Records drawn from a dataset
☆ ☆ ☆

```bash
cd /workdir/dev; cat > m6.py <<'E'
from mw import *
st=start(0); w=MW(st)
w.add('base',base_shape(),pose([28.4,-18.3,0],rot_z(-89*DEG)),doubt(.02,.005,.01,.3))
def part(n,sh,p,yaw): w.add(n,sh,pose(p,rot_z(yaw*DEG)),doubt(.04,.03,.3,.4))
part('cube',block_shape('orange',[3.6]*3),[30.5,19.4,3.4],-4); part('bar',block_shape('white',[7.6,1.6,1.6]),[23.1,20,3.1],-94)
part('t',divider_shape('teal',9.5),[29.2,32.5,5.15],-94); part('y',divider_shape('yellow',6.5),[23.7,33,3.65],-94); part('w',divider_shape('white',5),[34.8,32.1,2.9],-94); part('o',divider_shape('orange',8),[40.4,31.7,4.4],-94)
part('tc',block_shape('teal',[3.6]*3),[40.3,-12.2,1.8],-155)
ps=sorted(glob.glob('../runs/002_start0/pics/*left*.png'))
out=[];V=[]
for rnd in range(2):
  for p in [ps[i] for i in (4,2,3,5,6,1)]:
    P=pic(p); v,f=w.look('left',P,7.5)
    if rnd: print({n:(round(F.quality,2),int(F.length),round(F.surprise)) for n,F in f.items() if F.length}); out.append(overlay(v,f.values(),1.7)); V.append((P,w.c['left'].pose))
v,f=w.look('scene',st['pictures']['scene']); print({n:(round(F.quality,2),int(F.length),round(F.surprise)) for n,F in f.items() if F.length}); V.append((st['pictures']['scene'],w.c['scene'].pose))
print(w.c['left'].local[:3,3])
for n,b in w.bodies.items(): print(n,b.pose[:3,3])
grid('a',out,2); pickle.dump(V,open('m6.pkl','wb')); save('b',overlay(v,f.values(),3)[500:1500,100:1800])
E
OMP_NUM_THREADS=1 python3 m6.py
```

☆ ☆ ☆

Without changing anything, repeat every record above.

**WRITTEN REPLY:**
```bash
cd /workdir/dev; cat > m6.py <<'E'
from mw import *
st=start(0); w=MW(st)
w.add('base',base_shape(),pose([28.4,-18.3,0],rot_z(-89*DEG)),doubt(.02,.005,.01,.3))
def part(n,sh,p,yaw): w.add(n,sh,pose(p,rot_z(yaw*DEG)),doubt(.04,.03,.3,.4))
part('cube',block_shape('orange',[3.6]*3),[30.5,19.4,3.4],-4); part('bar',block_shape('white',[7.6,1.6,1.6]),[23.1,20,3.1],-94)
part('t',divider_shape('teal',9.5),[29.2,32.5,5.15],-94); part('y',divider_shape('yellow',6.5),[23.7,33,3.65],-94); part('w',divider_shape('white',5),[34.8,32.1,2.9],-94); part('o',divider_shape('orange',8),[40.4,31.7,4.4],-94)
part('tc',block_shape('teal',[3.6]*3),[40.3,-12.2,1.8],-155)
ps=sorted(glob.glob('../runs/002_start0/pics/*left*.png'))
out=[];V=[]
for rnd in range(2):
  for p in [ps[i] for i in (4,2,3,5,6,1)]:
    P=pic(p); v,f=w.look('left',P,7.5)
    if rnd: print({n:(round(F.quality,2),int(F.length),round(F.surprise)) for n,F in f.items() if F.length}); out.append(overlay(v,f.values(),1.7)); V.append((P,w.c['left'].pose))
v,f=w.look('scene',st['pictures']['scene']); print({n:(round(F.quality,2),int(F.length),round(F.surprise)) for n,F in f.items() if F.length}); V.append((st['pictures']['scene'],w.c['scene'].pose))
print(w.c['left'].local[:3,3])
for n,b in w.bodies.items(): print(n,b.pose[:3,3])
grid('a',out,2); pickle.dump(V,open('m6.pkl','wb')); save('b',overlay(v,f.values(),3)[500:1500,100:1800])
E
OMP_NUM_THREADS=1 python3 m6.py
```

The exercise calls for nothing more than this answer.